Entre le jardin public Tino Rossi et la Cité de la Mode et du Design, le site d'étude est la Voie Express Rive Gauche. Cette dernière, située sous le pont d'Austerlitz et le long de la Seine (cf. figure 1, photographies B et C), a été fermée à la circulation en 20185, dans le cadre de la mise en œuvre du Réseau Express Vélo (REVe)6. Profitant de cette opportunité, l'enjeu central de ce réaménagement est de résorber la rupture urbaine existante et de permettre le développement de nouveaux usages. Cet objectif répond à l'une des problématiques du budget participatif, retranscrite dans le premier chantier de la Stratégie Paris Piéton, c'est-à-dire « faciliter les continuités piétonnes et de nouveaux partages de la voirie ».

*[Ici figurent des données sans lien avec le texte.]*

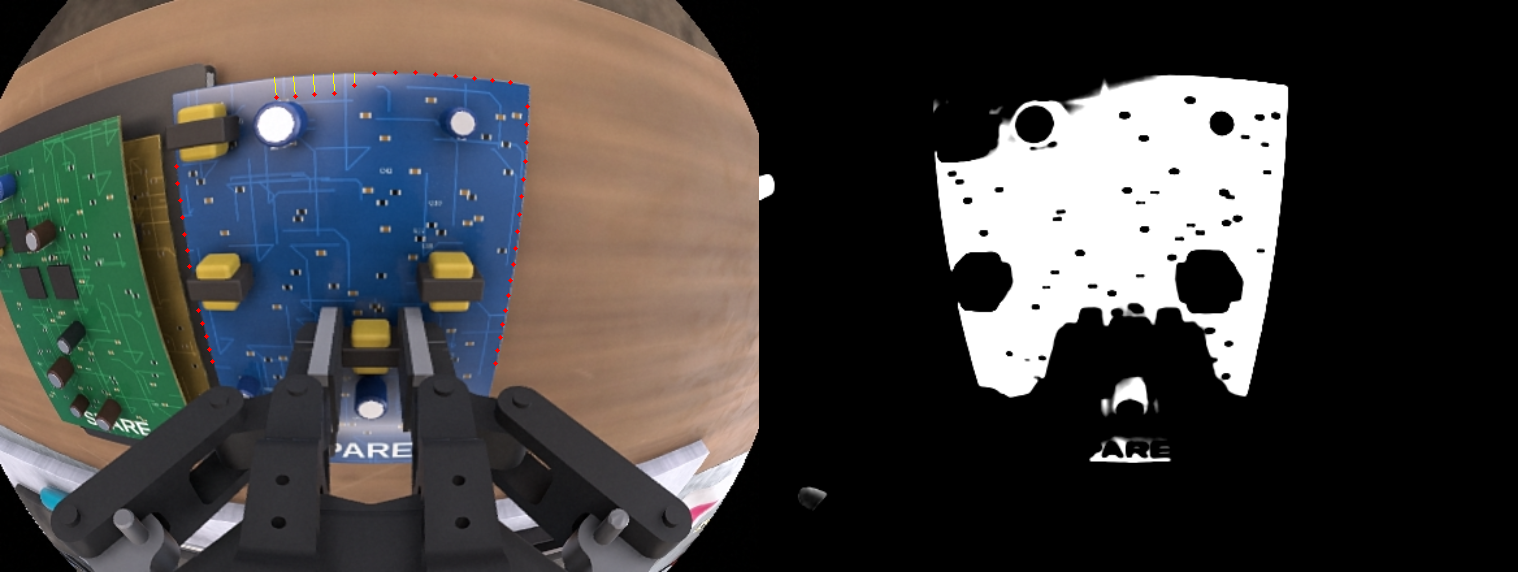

À l'heure actuelle, le cheminement piéton (et cycliste) est largement contraint par une imposante rampe d'accès routière. Les piétons et les vélos doivent se partager un passage restreint, sous la rampe, mal éclairé et donc potentiellement dangereux en raison du manque de visibilité (cf. figure 1, photographie D). De plus, la portion de terrain au nord de ce passage, appartenant au Port de Paris, est occupée par des places de stationnement de la Brigade fluviale, fragmentant ainsi la continuité paysagère avec le jardin Tino Rossi (cf. figure 1, photographie E). Quant à la portion sud, elle est réservée en partie à la (faible) circulation provenant de la Cité de la Mode et du Design et des riverains occupant les péniches, qui stationnent sur le quai (cf. figure 1, photographie A). L'objectif est donc de profiter de la fermeture à la circulation pour résorber la rupture urbaine afin d'offrir aux piétons et aux cyclistes un espace public de meilleure qualité s'inscrivant dans un mouvement de reconquête des berges de la Seine.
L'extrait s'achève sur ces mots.